En medio de la batahola mediática de uno y otro lado del Atlántico, algunos analistas y varios voceros españoles traen a colación que en 1992 España y el Gobierno argentino firmaron un Tratado Bilateral de Inversiones. Con la perspectiva actual es insoslayable que las exigentes condiciones impuestas a la Argentina en dicho acuerdo sólo fueron posibles por los estrechos contactos entre lobistas con Menem, Cavallo y Dromi. Sin embargo, hoy muchos desconocen que alguien, que quizás nunca pensó que se diera este escenario, sino que los puso a modo de contemplación, se ocupó de poner un artículo que prevé la posibilidad de expropiación si la empresa se declara de interés público y se establece una indemnización adecuada.
Las diversas represalias lanzadas por España son, según el derecho internacional, poco factibles. Por ejemplo, el hecho de recurrir a la Corte de La Haya no es viable porque no existe un conflicto jurídico entre la Argentina y España (se trata de un país y una firma privada constituida bajo la ley de sociedades argentinas integrada por accionistas españoles, mexicanos y de otras nacionalidades). Y en el caso de que España fuera con sus socios comunitarios de la Unión Europea tampoco sería demasiado útil para el apetito ibérico ya que la Argentina no es miembro del bloque.
Hoy los análisis de la performance de la gestión de Repsol muestran que en los últimos 13 años primó una estrategia eficiente (para la empresa). A lo largo de estos años las ganancias sumaron más de 16.000 millones de dólares, de los cuales giraron a la matriz española más de 13.000 millones. La empresa valía en el mercado unos 19.000 millones de dólares hace un año atrás. Hoy su valor cayó a 5.300 millones.

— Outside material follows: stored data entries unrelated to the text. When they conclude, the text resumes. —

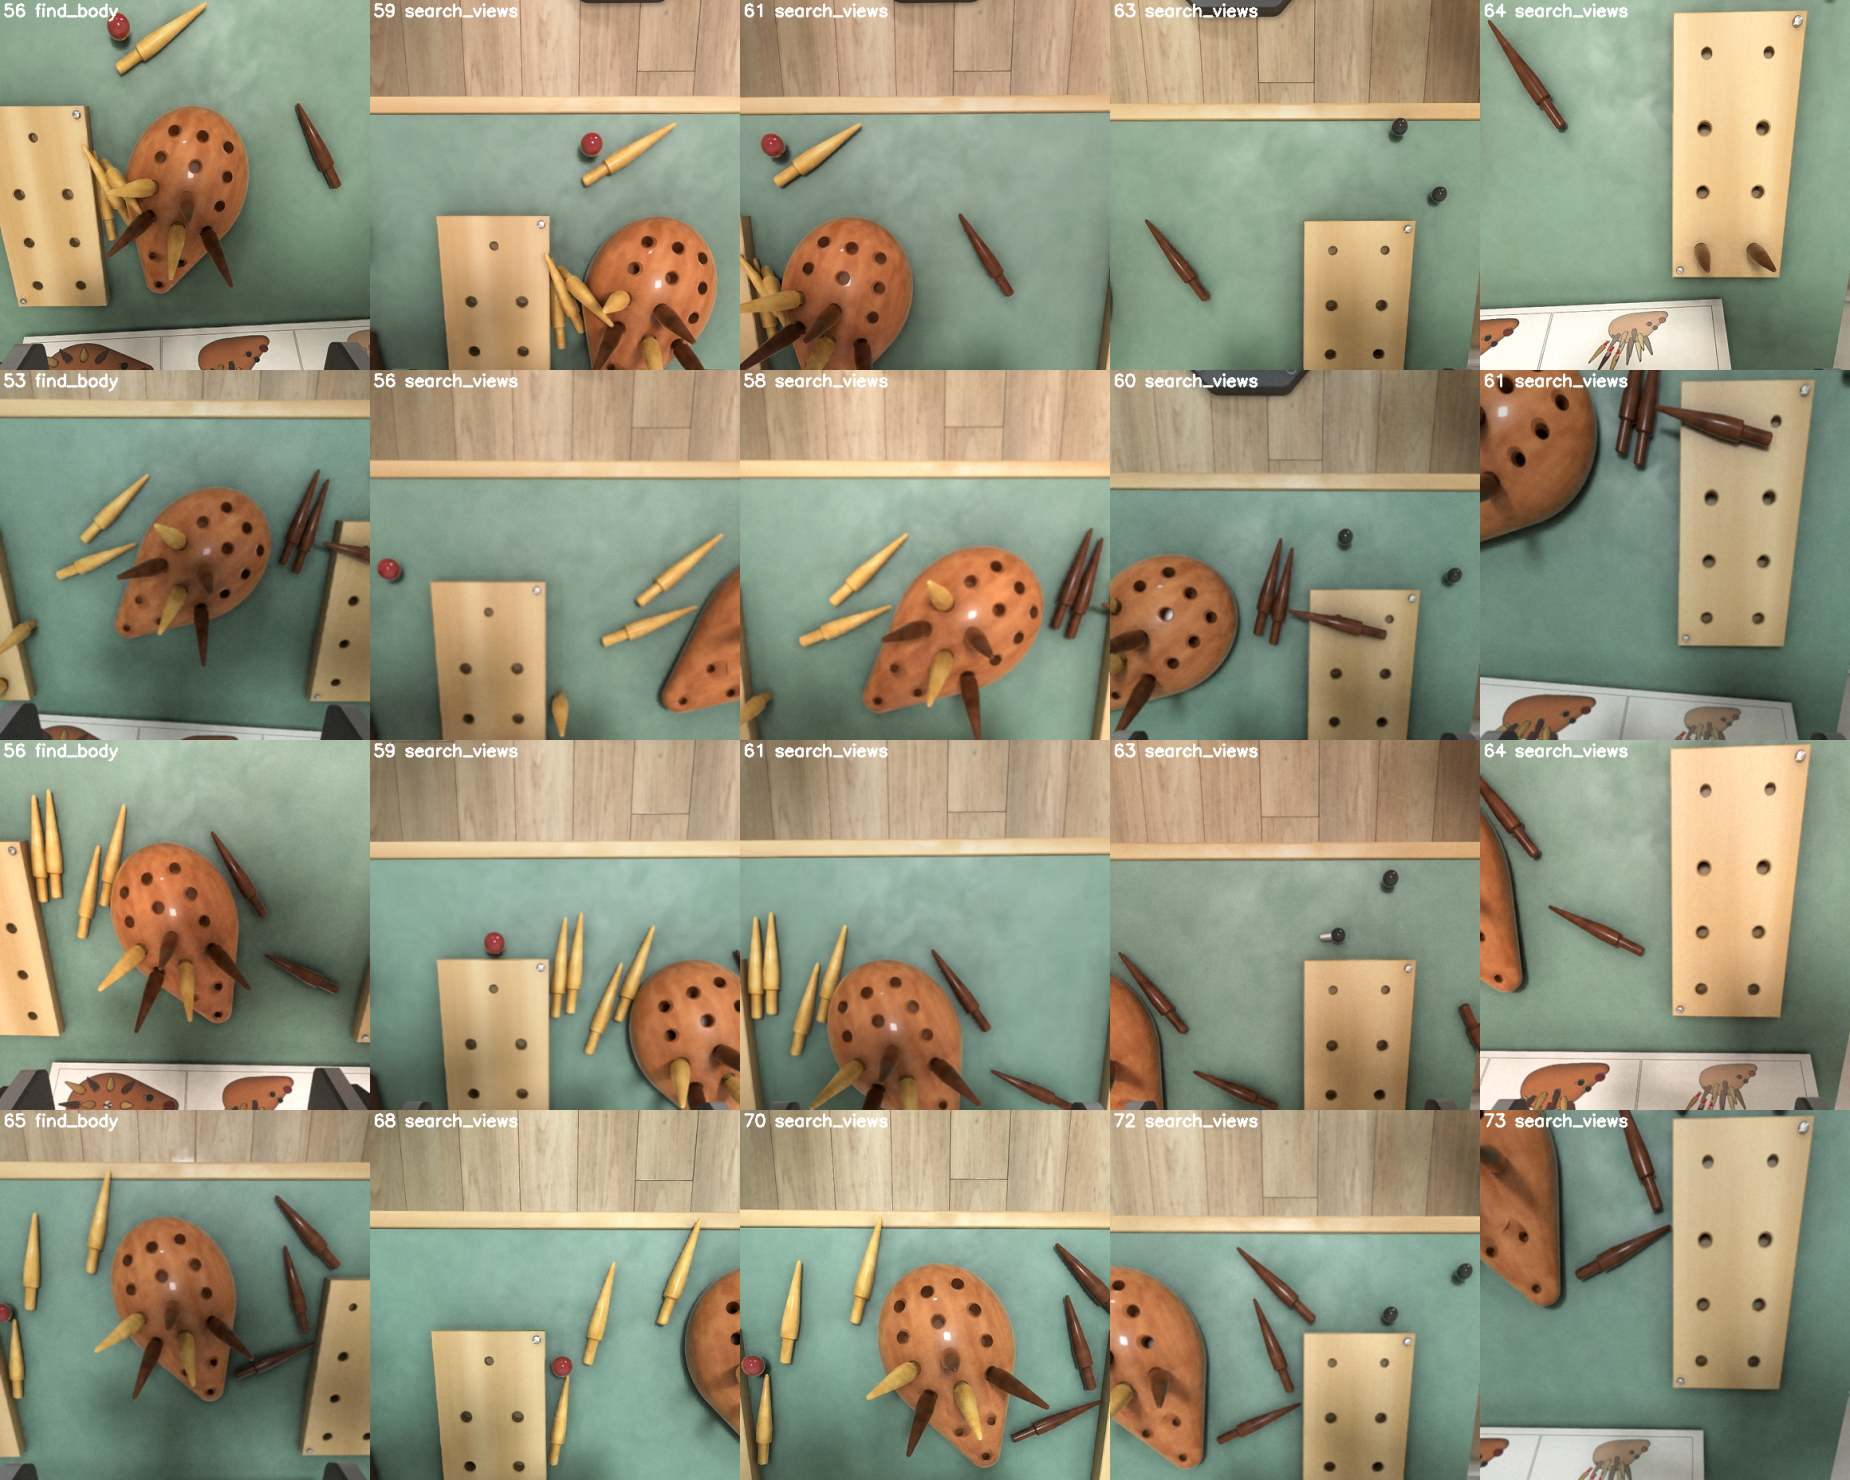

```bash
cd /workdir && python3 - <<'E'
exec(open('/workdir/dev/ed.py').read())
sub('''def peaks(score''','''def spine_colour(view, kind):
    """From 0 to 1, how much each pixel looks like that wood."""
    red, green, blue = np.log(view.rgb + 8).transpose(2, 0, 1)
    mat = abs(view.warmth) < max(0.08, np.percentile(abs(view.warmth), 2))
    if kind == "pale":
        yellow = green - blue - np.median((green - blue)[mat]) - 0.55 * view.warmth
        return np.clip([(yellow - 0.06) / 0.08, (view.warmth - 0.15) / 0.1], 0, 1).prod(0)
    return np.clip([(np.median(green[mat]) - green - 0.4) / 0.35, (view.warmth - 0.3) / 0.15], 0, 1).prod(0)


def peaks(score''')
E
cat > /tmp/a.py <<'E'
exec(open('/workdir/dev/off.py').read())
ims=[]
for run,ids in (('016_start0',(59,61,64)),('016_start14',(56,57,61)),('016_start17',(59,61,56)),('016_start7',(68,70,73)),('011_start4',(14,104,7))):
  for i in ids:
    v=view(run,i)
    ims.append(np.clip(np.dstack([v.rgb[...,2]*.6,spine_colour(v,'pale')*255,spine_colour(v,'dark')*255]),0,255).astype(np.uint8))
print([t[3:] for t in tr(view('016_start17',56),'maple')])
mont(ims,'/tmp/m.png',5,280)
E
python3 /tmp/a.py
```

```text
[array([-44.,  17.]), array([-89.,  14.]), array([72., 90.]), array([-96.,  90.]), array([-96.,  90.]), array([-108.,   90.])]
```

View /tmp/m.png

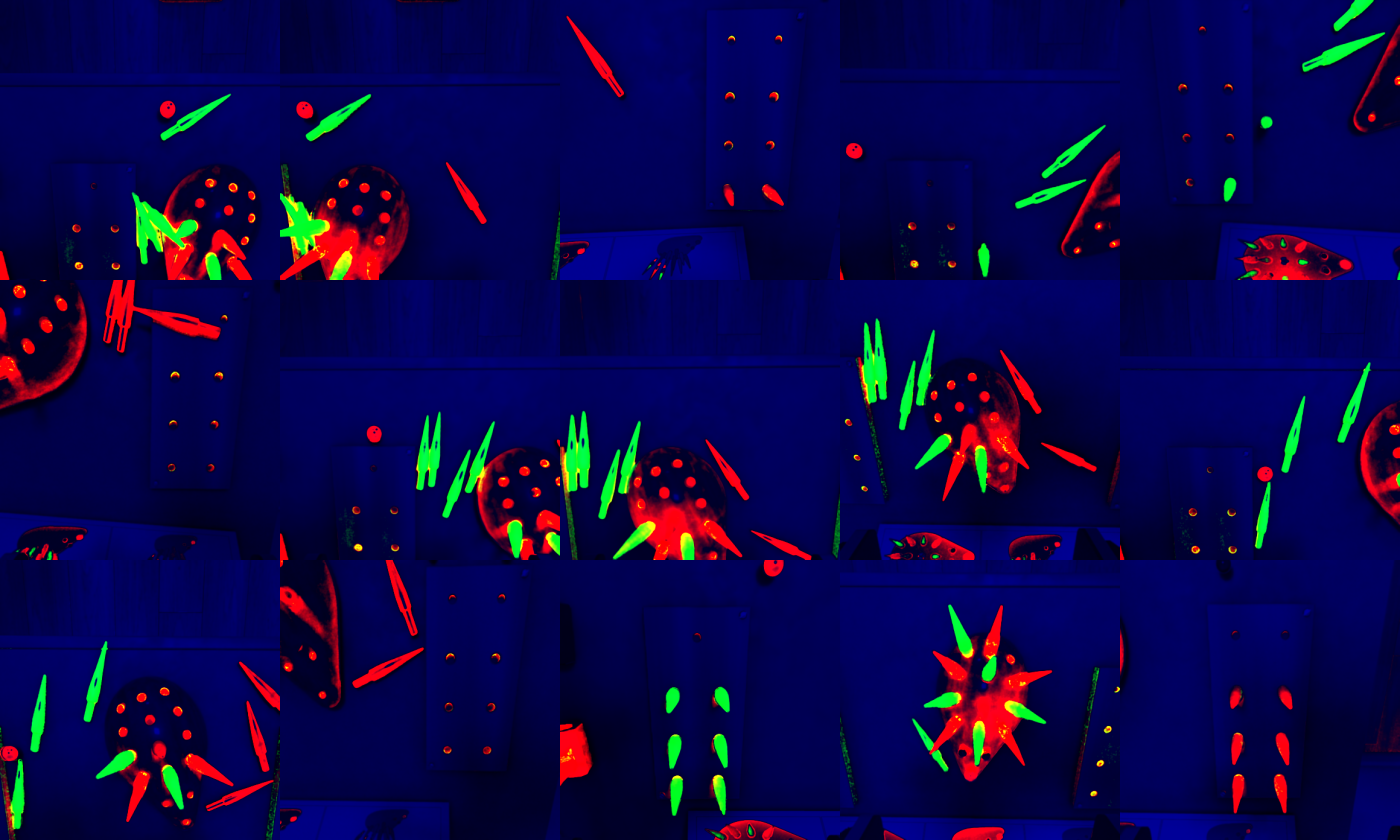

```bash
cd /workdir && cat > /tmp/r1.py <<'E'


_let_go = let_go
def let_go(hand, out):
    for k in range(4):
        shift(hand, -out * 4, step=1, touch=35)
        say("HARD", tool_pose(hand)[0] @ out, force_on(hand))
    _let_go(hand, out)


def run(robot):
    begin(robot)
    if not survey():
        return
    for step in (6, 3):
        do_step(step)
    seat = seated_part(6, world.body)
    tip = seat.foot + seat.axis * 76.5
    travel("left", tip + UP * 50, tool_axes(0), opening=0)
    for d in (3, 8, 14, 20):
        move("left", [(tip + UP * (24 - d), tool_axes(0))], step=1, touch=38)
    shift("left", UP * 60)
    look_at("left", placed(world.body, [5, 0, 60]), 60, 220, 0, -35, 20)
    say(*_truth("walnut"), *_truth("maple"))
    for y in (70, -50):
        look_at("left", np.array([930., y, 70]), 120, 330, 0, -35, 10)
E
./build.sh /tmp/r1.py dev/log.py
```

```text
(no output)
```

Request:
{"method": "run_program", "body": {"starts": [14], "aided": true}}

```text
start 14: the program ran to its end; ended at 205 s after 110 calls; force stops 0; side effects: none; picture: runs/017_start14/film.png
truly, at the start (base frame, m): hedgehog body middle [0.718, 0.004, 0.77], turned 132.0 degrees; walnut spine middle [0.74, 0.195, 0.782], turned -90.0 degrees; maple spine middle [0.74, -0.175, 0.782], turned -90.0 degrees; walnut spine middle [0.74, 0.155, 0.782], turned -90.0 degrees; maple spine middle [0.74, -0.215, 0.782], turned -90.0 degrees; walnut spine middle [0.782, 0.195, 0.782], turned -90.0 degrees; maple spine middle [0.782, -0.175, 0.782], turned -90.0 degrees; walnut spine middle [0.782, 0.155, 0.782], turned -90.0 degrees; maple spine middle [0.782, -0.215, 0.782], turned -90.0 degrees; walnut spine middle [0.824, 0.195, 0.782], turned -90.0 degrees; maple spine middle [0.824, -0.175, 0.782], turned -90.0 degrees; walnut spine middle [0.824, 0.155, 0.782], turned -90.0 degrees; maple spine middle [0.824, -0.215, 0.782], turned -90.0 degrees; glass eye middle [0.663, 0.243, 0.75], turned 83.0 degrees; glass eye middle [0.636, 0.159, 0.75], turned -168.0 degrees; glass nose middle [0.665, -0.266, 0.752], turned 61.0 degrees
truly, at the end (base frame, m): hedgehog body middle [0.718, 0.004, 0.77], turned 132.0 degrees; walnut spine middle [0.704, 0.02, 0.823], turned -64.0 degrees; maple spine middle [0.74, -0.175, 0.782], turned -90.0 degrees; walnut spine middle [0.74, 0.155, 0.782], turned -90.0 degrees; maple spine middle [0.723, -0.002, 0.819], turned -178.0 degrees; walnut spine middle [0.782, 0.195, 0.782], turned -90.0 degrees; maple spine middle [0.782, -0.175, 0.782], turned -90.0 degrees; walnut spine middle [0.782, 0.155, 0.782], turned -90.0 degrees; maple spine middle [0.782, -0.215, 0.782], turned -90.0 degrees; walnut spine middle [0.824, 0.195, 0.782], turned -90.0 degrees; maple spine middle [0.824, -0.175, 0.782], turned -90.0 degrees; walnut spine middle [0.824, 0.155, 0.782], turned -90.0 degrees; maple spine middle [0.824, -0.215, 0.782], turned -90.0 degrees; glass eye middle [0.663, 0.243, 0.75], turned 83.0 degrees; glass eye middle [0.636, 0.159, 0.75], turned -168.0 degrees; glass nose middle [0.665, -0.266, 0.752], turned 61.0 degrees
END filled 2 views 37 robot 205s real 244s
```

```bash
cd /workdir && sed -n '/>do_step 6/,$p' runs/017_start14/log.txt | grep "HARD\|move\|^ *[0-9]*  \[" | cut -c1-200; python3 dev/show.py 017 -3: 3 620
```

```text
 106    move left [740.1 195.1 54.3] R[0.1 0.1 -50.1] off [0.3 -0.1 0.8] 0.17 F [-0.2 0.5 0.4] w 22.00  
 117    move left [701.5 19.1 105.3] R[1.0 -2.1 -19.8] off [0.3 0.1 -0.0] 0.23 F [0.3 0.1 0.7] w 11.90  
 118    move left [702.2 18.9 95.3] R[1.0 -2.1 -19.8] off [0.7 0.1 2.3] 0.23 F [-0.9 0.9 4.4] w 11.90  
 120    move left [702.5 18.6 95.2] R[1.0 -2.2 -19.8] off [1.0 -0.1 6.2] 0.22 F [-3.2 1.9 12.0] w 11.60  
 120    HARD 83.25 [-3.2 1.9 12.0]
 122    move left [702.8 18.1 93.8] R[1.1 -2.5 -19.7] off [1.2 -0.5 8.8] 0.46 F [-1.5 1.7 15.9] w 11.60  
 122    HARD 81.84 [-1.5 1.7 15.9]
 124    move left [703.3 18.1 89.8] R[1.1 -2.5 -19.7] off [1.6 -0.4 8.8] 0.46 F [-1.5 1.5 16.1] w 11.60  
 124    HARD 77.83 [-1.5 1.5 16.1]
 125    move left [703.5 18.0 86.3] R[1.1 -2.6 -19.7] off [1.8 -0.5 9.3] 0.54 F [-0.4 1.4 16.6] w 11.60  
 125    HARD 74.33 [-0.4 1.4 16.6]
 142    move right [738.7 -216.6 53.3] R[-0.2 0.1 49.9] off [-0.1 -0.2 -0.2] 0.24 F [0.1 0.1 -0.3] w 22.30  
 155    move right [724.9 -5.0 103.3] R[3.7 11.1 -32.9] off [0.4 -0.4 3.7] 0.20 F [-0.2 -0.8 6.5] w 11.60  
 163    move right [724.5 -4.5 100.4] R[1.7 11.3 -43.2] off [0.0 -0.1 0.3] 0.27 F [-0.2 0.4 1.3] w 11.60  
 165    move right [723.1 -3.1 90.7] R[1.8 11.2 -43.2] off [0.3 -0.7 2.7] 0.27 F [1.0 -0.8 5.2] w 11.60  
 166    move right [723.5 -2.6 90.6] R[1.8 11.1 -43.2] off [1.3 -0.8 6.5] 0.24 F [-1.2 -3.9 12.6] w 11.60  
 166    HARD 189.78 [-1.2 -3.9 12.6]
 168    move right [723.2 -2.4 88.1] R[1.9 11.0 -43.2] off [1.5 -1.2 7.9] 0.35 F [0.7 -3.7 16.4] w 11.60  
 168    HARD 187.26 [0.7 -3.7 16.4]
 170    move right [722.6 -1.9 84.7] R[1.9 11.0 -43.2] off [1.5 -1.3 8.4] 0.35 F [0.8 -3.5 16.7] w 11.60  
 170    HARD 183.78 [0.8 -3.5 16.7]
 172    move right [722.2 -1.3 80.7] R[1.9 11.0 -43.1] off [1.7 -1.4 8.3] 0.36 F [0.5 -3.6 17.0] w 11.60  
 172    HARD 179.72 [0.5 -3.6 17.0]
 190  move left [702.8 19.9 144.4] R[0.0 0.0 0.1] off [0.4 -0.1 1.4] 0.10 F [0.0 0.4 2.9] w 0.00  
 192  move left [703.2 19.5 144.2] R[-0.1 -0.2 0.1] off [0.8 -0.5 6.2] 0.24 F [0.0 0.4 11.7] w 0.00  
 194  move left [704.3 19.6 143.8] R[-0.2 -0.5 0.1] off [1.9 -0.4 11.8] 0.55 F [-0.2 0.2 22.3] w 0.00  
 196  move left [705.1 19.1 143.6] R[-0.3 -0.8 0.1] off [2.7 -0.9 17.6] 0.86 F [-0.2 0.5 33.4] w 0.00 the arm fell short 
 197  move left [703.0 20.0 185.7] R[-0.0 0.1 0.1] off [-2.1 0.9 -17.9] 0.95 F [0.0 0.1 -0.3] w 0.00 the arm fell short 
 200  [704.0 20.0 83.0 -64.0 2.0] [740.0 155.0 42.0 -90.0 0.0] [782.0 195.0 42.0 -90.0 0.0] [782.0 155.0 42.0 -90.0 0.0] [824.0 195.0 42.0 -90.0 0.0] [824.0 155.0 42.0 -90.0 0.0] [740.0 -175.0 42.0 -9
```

Pero Repsol además, desde 2008 viene desprendiéndose de parte del paquete accionario de YPF, bajo la justificación de reducir la exposición al riesgo argentino. Así pasó de un 97,26% al 40,26% en poco tiempo. Entre 2008 y 2011 le vendió a la familia Eskenazi acciones por más de 3.600 millones de dólares. El grupo Petersen (Eskenazi) compró un 15,46% (el 5% en efectivo
-u$s 116 millones-, y el 95% restante con crédito bancario y un préstamo avalado por Repsol), y luego en 2011 otro 10% con una financiación similar. Fueron a 15 años de plazo con 5 años de gracia. La diferencia que YPF valía 15.000 millones en 2008 y en 2011 13.000 millones. En los últimos 14 meses la acción de YPF pasó de 218 pesos a 81
(- 83%).
Según estimaciones privadas, Repsol vendió más del 40% del paquete a casi 6.000 millones de dólares en estos años, lo que hoy vale el 100% menos de 5.300 millones. Si a esto se adicionan los dividendos girados al exterior, Repsol terminó vendiendo el 40% de YPF por más de 14.000 millones por el total del paquete. Un negocio brillante, como para no exigir compensación.